He knows nothing at all about what’s just occurred in the dungeon and throne room. All he knows is that some young pretender, some foreigner, has maneuvered his way into Pharaoh’s good books. And he’s being told, “Bow your knee to this person. “Who does he think he is? Who did he bribe to get all this? He must know someone. That’s the way it is up there in the court.”. Given that very same situation, we’d possibly think the same. Back in the Vietnam time, we regularly heard the phrase, “Never trust anybody over thirty.”
Today, given the huge segment of aging citizens, we are much more likely to hear, “Never trust anyone under thirty.”. But what we will not see from our limited point of view is what God has been doing on the inside. That employee in the field doesn’t know—doesn’t have the smallest idea—what has gone on before in Joseph’s life, neither is he even aware of his years in the dungeon. He does not know about Joseph’s faithfulness when nobody else was around.

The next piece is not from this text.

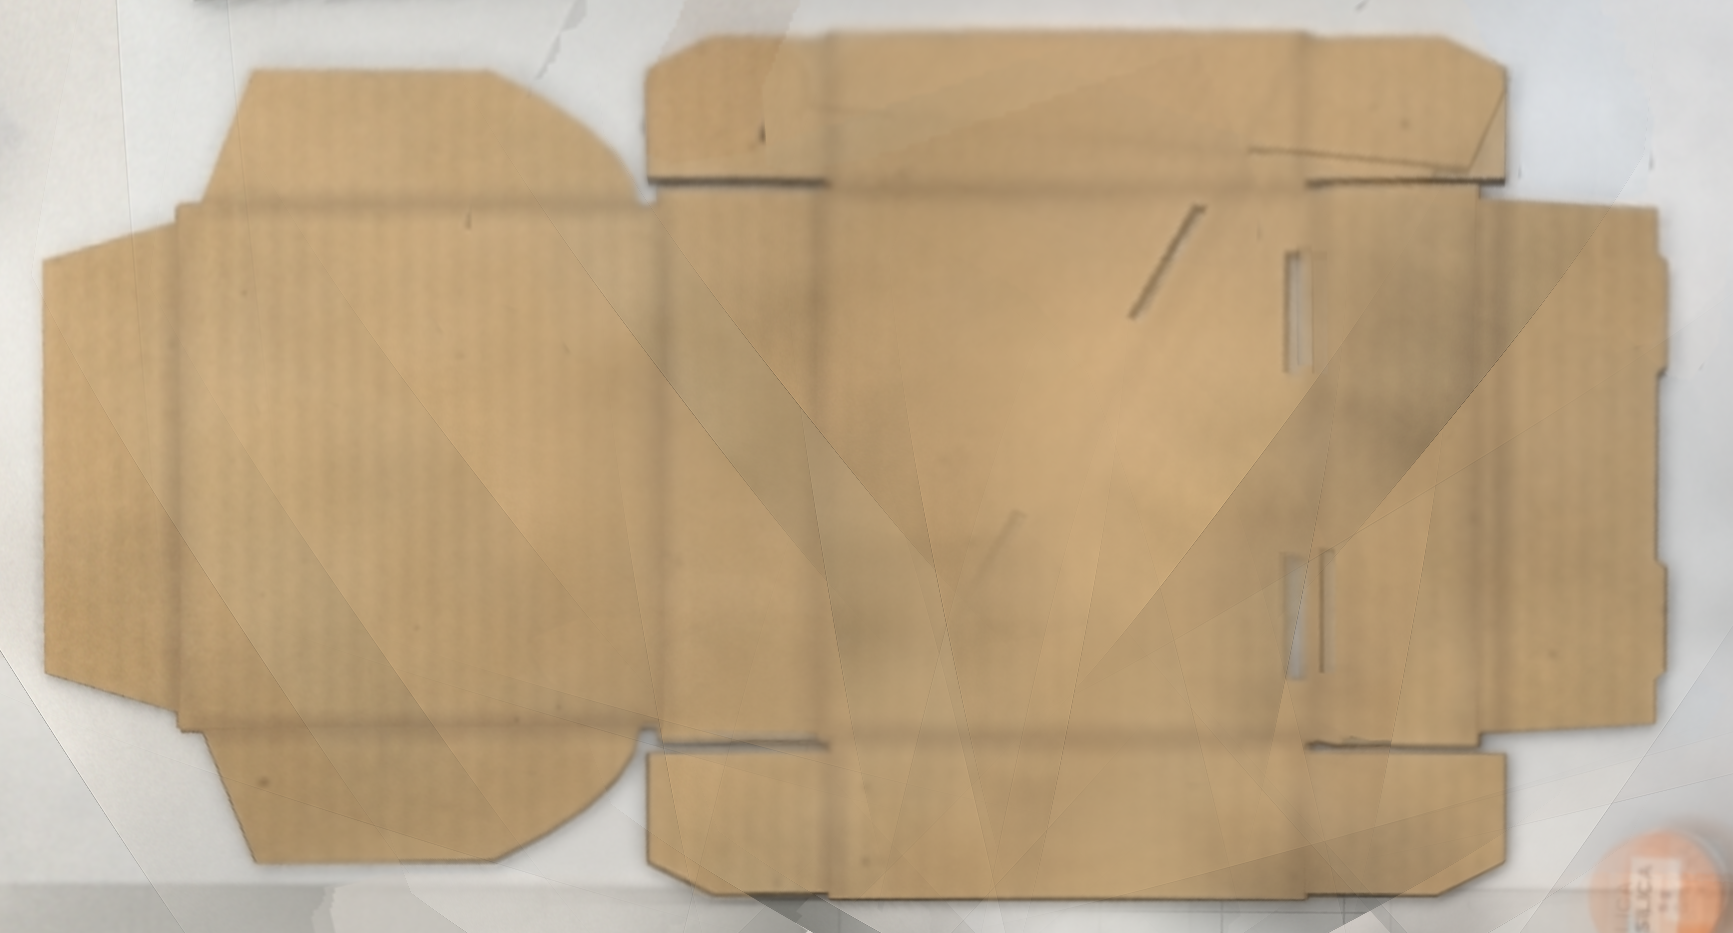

That is how he has come to get the robe, the necklace, and the chariot. That is the reason why others are pronouncing, “Bow the knee.” Joseph himself isn’t asserting that ; others are. I’m wondering what Joseph was thinking at that moment. I suspect he was saying to himself again and again, “Praise be to God.”
I suspect he was counting up all the stuff God had taught him during the past 30 years, things God also wants to educate us. Count on Him to deal with the cupbearers of your life, the people that forget you, the folks that break their guarantees. It’s God’s job to handle the cupbearers of your past. It’s your job to be the kind of servant He has designed you to be. Be loyal in the waiting times of life.